The more I heard from people about their experience during those COVID years, the more I saw how the little linings of silver appeared — the sparks of ingenuity, the new space of time to attend to passions, or simply cleaning the house; the new-found love for family members they can’t see (how many of us thought absence was a blessing and found out we didn’t like that either?!) Many people discovered they were stronger, more capable and wholly adequate. And even those who had a desperate, despairing, miserable time, I propose, they too are still adequate to it because … they made it through.

We can’t have one without the other. Our interdependence works because we each are adequate. And we are most adequate because we are wholly interdependent. With everything going on in the world today, now is a good time to bring out that coin, and start flipping it again.

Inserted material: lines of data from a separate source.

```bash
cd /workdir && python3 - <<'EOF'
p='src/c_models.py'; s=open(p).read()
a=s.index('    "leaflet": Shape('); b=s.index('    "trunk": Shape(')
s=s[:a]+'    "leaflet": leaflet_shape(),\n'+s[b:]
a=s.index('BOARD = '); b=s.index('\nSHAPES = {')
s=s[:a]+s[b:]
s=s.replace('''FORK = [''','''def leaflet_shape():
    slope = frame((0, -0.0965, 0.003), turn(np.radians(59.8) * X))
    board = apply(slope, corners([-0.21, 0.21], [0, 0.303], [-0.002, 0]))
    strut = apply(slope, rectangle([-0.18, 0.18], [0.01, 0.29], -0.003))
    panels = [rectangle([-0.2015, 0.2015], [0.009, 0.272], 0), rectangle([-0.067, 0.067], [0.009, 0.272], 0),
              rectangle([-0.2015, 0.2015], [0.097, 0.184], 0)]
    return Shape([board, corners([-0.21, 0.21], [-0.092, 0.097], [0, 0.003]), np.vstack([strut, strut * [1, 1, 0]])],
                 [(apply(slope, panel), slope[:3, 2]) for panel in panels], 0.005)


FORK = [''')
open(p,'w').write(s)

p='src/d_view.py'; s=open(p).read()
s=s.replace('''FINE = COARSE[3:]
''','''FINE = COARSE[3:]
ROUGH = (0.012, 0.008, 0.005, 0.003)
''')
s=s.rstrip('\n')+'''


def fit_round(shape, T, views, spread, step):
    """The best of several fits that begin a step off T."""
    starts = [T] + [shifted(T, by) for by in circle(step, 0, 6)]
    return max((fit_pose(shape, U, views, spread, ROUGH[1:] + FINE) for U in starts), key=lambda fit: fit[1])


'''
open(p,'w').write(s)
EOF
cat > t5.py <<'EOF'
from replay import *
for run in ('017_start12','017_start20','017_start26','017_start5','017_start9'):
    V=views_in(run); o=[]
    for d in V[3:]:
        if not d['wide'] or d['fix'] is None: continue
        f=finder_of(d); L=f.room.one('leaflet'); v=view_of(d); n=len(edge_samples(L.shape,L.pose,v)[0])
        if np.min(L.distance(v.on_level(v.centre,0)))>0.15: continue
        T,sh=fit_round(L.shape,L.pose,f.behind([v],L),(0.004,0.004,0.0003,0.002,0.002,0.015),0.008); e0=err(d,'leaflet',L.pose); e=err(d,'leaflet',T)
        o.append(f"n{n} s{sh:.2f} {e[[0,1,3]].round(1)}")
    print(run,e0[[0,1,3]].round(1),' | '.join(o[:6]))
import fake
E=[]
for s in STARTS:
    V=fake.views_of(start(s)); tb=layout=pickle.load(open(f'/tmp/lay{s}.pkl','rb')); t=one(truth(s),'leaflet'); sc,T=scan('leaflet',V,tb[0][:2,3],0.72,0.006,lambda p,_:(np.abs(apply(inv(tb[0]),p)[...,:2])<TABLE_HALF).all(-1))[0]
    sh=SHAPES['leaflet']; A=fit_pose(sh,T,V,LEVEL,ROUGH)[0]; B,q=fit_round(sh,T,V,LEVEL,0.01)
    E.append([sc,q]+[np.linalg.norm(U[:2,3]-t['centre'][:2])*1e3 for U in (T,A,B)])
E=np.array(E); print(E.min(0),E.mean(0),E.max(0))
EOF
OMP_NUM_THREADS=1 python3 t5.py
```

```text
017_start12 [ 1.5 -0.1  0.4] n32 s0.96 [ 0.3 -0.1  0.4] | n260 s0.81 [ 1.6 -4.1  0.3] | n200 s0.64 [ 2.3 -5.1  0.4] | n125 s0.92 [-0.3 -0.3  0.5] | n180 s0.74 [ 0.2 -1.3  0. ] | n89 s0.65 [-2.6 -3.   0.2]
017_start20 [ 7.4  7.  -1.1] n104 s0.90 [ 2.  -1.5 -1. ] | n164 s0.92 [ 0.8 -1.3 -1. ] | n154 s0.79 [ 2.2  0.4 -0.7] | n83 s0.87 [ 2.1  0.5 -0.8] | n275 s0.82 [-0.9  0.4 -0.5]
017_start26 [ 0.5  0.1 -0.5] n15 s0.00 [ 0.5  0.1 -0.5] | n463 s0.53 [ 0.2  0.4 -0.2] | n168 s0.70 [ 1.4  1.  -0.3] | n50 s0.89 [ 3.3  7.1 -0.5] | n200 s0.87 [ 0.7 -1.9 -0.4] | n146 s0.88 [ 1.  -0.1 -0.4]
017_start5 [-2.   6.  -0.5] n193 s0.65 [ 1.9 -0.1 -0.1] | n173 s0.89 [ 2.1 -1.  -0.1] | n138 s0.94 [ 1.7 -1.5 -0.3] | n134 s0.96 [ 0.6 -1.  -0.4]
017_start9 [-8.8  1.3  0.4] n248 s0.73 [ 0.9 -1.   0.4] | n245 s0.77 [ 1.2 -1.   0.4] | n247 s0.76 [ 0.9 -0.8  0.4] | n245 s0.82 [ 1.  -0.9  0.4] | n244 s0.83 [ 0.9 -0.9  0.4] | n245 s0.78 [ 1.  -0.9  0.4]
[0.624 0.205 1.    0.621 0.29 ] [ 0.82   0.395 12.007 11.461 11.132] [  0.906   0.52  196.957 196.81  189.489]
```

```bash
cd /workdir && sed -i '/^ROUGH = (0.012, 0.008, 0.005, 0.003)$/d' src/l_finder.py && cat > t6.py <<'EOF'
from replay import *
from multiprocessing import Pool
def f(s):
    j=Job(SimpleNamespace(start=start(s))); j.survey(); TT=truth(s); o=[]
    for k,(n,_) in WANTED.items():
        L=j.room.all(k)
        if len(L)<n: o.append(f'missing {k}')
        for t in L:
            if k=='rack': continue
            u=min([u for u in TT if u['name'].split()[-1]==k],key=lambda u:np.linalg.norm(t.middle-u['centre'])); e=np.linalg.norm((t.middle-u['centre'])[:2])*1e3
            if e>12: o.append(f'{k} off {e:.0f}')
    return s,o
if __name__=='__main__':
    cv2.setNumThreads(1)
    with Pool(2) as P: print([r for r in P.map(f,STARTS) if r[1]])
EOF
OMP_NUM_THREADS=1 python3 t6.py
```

About the Author: Beth Hinnen came to the spiritual path from the corporate world. After experiencing impermanence and greed, she left to study Yoga and has over 1,000 hours in Yoga teacher training, and ended up specializing in the Yoga Sutras of Patanjali, spiritual scripture that closely aligns with Buddhism. From there, she studied Zen Buddhism for over ten years, including in-person, month-long monastic retreats, until she earned certification, in January, 2023, as a Mindfulness and Meditation Teacher with Jack Kornfield and Tara Brach. Currently, Beth is a co-leader of the IMCD Council, and on the Teachers Collective, as administrator. She hosts a Meetup group called Yoga Meets Buddhism, and for the past three years, has held an online Dharma Wednesdays class that discusses the Yoga Sutras while also bringing in Buddhist teachings, along with Sufi poets, Christianity, Judaism and other spiritual paths that reinforce the words of Sri Swami Satchidananda, the founder of Integral Yoga where Beth studied. “The truth is one, the paths are many.” More information about Beth is at www.samayaco.org.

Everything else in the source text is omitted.